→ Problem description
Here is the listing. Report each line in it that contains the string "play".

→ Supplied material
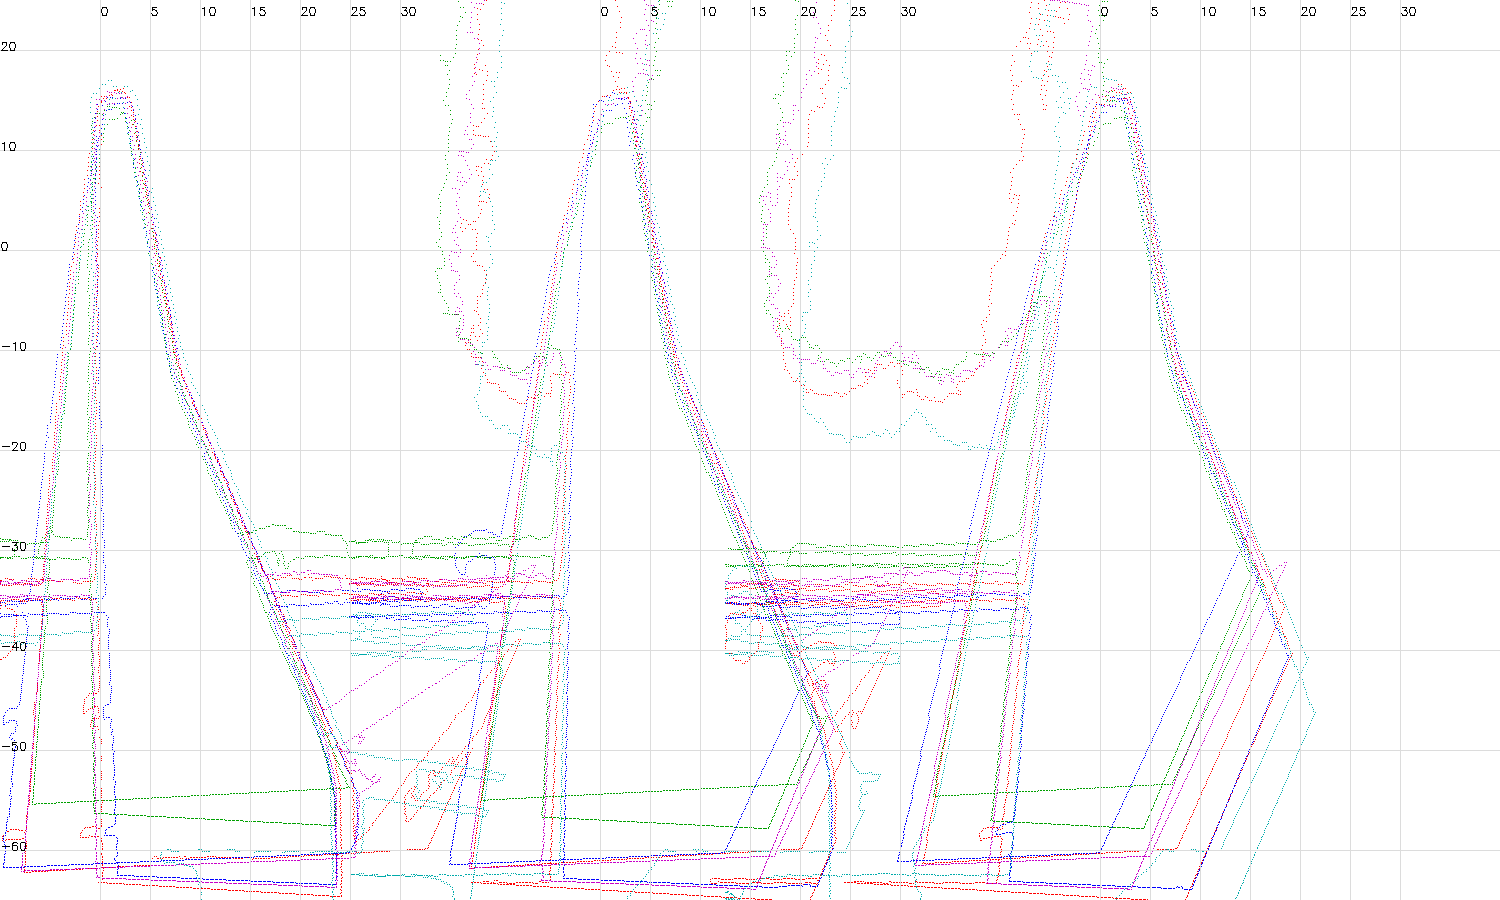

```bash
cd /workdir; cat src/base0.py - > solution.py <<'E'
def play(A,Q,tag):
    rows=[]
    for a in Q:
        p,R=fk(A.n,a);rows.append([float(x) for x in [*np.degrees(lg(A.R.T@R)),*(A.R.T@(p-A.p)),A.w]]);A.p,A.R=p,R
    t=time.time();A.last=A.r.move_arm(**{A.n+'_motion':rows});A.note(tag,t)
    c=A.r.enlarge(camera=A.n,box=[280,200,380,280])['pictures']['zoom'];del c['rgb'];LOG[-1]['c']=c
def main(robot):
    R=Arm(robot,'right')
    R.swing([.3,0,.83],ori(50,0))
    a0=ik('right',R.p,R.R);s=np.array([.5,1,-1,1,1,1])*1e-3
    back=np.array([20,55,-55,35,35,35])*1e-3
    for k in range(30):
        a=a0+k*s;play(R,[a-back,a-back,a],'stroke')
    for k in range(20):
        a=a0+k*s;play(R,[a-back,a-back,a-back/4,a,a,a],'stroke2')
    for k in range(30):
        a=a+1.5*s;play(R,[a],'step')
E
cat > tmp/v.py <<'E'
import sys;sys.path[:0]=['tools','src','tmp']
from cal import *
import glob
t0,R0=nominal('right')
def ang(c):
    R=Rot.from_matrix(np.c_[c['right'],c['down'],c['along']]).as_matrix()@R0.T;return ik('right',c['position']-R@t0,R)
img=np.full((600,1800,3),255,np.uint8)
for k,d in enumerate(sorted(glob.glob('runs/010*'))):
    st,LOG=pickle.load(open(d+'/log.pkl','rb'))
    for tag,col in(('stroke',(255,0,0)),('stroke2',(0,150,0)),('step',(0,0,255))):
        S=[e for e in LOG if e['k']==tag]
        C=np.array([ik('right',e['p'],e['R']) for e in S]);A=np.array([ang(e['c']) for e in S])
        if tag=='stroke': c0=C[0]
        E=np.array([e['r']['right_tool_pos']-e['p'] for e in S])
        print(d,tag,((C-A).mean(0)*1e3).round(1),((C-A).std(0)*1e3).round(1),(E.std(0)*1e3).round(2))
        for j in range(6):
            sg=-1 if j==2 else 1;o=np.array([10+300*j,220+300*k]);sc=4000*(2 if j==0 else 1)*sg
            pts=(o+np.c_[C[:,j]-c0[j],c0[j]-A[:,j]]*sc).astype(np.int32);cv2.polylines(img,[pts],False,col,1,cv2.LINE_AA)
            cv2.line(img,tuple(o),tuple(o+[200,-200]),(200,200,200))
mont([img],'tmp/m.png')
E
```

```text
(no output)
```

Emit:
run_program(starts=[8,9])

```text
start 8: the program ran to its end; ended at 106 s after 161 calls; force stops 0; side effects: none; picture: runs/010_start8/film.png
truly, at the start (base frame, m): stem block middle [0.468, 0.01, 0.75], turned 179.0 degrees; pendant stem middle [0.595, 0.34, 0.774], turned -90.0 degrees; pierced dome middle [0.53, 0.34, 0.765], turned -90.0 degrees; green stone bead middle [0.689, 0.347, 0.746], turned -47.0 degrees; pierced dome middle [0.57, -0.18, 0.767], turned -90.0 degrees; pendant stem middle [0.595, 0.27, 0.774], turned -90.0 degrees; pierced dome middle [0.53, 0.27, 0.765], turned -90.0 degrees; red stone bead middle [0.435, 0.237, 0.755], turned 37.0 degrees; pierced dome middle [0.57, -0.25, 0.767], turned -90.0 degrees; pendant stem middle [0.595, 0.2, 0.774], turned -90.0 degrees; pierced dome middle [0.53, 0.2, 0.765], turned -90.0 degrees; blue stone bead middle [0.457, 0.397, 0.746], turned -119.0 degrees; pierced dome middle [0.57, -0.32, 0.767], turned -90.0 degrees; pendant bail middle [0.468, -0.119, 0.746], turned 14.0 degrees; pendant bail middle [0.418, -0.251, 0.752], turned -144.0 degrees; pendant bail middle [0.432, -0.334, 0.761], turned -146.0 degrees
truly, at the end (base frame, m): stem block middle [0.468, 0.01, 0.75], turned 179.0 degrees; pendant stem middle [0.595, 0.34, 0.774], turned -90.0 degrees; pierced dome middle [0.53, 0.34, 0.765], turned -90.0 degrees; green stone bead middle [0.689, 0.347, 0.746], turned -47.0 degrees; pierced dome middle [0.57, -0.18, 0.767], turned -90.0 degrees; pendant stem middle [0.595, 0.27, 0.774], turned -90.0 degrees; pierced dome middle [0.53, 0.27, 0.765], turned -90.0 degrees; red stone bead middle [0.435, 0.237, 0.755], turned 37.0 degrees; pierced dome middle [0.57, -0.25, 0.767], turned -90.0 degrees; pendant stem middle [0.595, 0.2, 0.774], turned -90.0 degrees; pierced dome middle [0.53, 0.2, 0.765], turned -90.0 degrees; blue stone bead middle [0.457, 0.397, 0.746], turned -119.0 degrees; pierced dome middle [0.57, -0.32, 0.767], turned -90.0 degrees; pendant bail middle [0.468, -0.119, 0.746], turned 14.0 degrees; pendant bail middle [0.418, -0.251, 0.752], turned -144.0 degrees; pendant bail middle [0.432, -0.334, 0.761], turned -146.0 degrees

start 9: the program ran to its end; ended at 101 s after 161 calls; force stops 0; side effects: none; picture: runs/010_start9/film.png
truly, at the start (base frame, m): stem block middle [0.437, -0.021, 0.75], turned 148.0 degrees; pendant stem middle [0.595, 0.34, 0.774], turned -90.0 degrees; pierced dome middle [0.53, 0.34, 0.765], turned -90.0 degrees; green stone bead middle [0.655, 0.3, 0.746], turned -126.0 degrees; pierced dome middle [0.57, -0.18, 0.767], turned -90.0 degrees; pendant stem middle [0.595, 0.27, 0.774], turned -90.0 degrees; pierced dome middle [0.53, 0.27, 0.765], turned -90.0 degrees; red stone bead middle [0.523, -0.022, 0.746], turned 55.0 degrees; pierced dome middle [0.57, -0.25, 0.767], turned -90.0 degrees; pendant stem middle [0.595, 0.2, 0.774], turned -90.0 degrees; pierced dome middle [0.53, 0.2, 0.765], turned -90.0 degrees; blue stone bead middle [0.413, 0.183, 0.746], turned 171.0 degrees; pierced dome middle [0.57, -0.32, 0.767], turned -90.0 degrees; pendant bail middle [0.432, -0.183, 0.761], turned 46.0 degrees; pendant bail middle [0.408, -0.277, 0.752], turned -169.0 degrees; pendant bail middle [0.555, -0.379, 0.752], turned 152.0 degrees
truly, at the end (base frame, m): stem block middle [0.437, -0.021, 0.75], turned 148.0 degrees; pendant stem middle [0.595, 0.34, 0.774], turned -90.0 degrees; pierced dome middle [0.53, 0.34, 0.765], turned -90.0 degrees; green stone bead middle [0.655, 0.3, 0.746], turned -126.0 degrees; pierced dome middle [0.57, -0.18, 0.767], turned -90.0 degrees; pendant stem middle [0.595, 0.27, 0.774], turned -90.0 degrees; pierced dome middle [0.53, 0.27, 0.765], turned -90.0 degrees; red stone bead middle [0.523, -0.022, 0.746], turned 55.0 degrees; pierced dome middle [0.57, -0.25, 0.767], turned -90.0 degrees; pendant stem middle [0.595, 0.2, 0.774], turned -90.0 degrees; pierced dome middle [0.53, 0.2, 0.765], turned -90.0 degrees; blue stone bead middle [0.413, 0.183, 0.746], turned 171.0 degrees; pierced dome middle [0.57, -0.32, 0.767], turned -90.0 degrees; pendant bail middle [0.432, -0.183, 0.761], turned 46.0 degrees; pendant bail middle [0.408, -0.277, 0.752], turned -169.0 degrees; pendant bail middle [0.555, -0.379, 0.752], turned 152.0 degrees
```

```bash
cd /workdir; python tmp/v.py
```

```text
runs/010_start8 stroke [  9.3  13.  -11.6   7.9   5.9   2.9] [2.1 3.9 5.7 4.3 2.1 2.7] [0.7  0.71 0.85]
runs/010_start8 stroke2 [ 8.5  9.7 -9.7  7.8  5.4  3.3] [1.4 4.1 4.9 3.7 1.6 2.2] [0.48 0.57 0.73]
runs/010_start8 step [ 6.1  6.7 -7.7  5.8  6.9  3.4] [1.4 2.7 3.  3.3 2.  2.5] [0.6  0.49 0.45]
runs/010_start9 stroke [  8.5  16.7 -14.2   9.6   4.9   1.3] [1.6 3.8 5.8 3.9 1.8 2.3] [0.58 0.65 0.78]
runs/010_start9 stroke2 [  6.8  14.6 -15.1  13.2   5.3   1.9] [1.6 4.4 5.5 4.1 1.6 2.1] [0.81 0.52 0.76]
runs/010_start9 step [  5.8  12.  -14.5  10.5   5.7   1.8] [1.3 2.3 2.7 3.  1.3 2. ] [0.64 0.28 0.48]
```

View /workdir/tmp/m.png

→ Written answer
def play(A,Q,tag):
        a=a0+k*s;play(R,[a-back,a-back,a],'stroke')
        a=a0+k*s;play(R,[a-back,a-back,a-back/4,a,a,a],'stroke2')
        a=a+1.5*s;play(R,[a],'step')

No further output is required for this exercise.